La señora Pettigrew pagó el café, recogió su abrigo de piel de ardilla y se encaminó a lo largo de King’s Road. El coche no estaba delante del establecimiento del pedicuro. Quizá Godfrey había regresado a casa. Miró a lo largo de la curva y le pareció entrever, a la media luz azulina, el automóvil de Godfrey aparcado delante de un edificio bombardeado. Lo observó atentamente. Sí: era precisamente el «Vauxhall» de Godfrey.

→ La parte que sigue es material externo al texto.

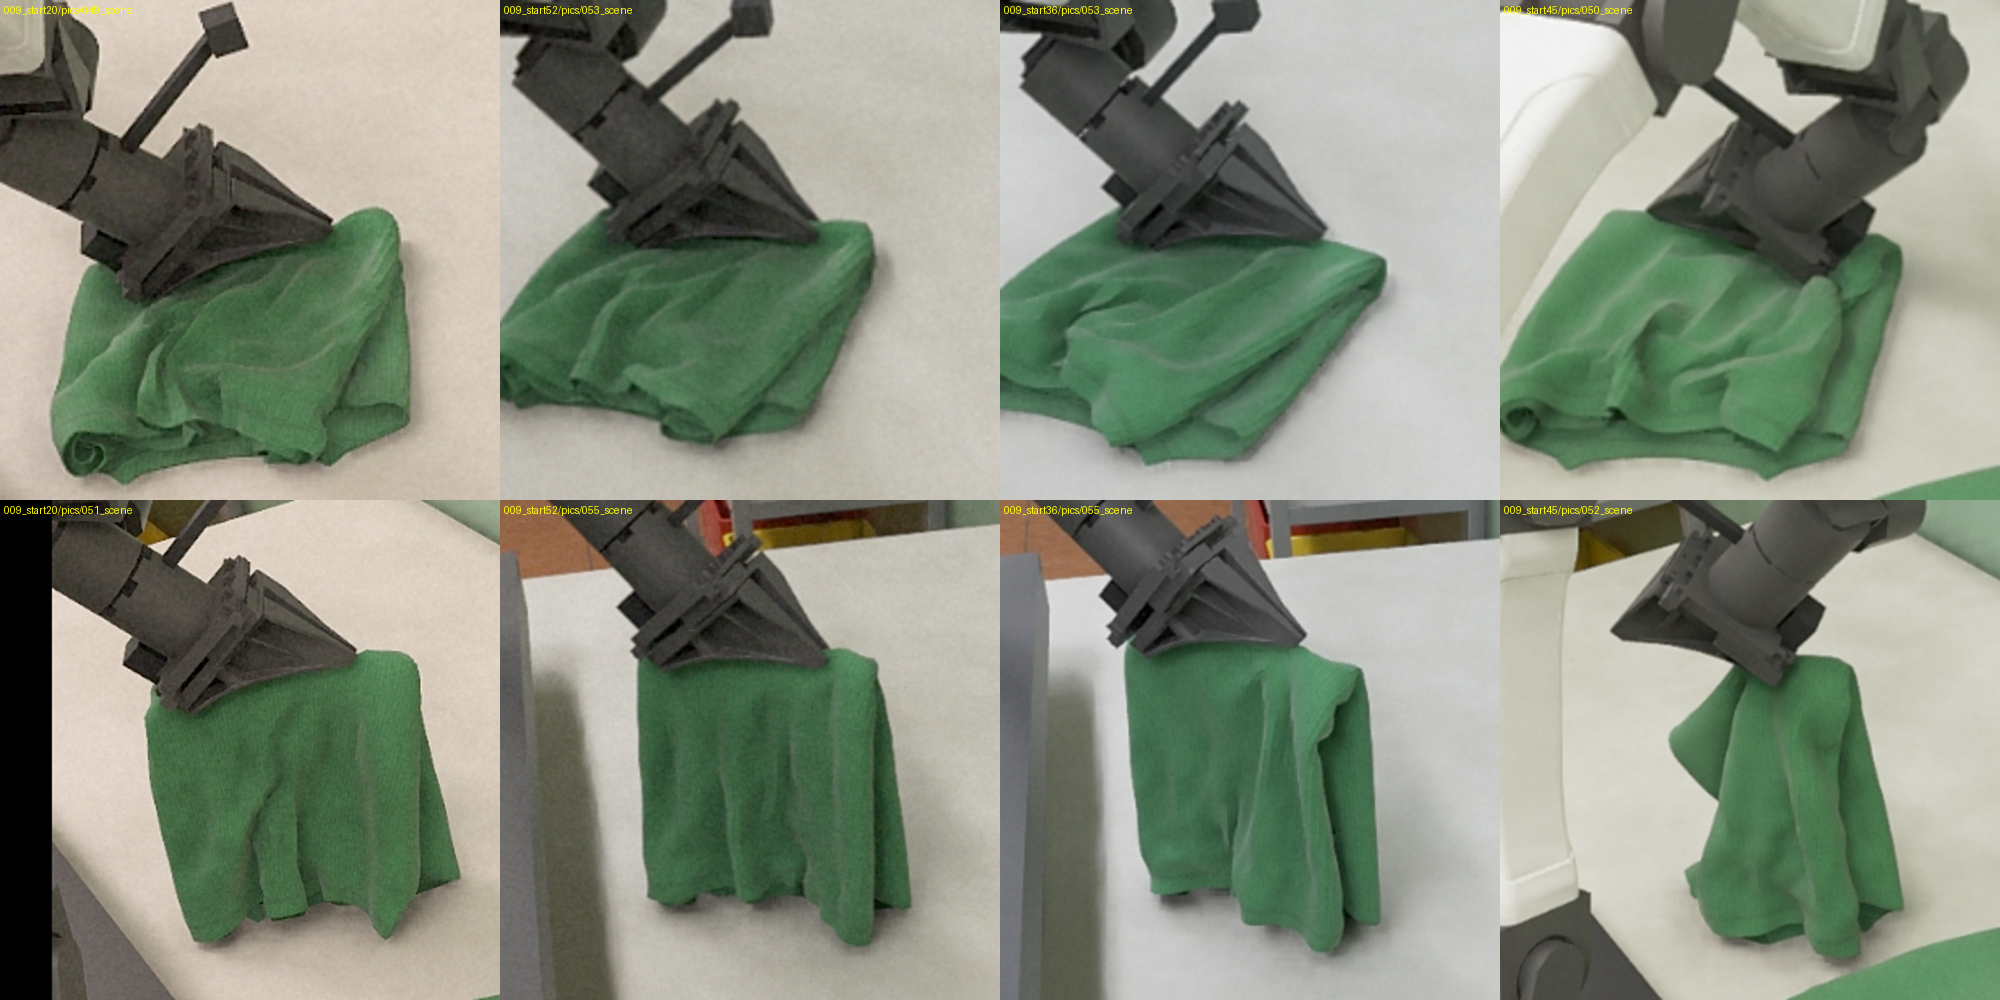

La señora Pettigrew miró a su alrededor. Las casas situadas enfrente del edificio bombardeado estaban habitadas y no ofrecían escondrijos. En cuanto al inmueble siniestrado, parecía que animaba a una inspección. Subió los polvorientos escalones sobre de los cuales estaba alineada una colección de sucias botellas de leche. La desvencijada puerta estaba entreabierta, y chirrió cuando la señora Pettigrew la empujó y miró al interior. Más allá de los montones de ladrillos y cascotes de yeso, vio las ventanas que daban a la parte trasera de la casa. Oyó un ruido semejante al rasgueo de papel. ¿Serían ratones? Dio un paso atrás y quedóse junto a la puerta. Se preguntaba cuánto tiempo resistiría en aquel umbral desolado para ver —y no ser vista— de qué dirección regresaría Godfrey a su automóvil.

* * *

Charmian despertó a las cuatro y comprendió que la casa estaba desierta. Ahora la señora Anthony se iba a las dos. Godfrey y la señora Pettigrew debían estar fuera. Charmian permaneció tumbada, en silencio, para tener la confirmación de que estaba sola. No oyó ningún ruido. Se levantó lentamente, se arregló y, agarrándose a la barandilla de la escalera, bajó los peldaños. Había alcanzado ya el primer rellano cuando sonó el timbre del teléfono. No apresuró el paso. El teléfono seguía llamando cuando ella lo alcanzó.

—¿Hablo con la señora Colston?

—Sí, soy yo.

—Usted es Charmian Piper, ¿verdad?

—Sí. ¿Es usted periodista?

—Recuerde que ha de morir —dijo la voz.

—¡Oh, hace más de treinta años que lo pienso! —contestó ella—. Para ciertas cosas he perdido la memoria. ¡Tengo ochenta y seis años cumplidos! Pero no me olvido de la muerte, cualquiera que sea el momento en que deba llegar.

—Estoy muy contento de oírselo decir —dijo el hombre—. Hasta más ver.

—Adiós —dijo ella—. ¿En qué periódico trabaja?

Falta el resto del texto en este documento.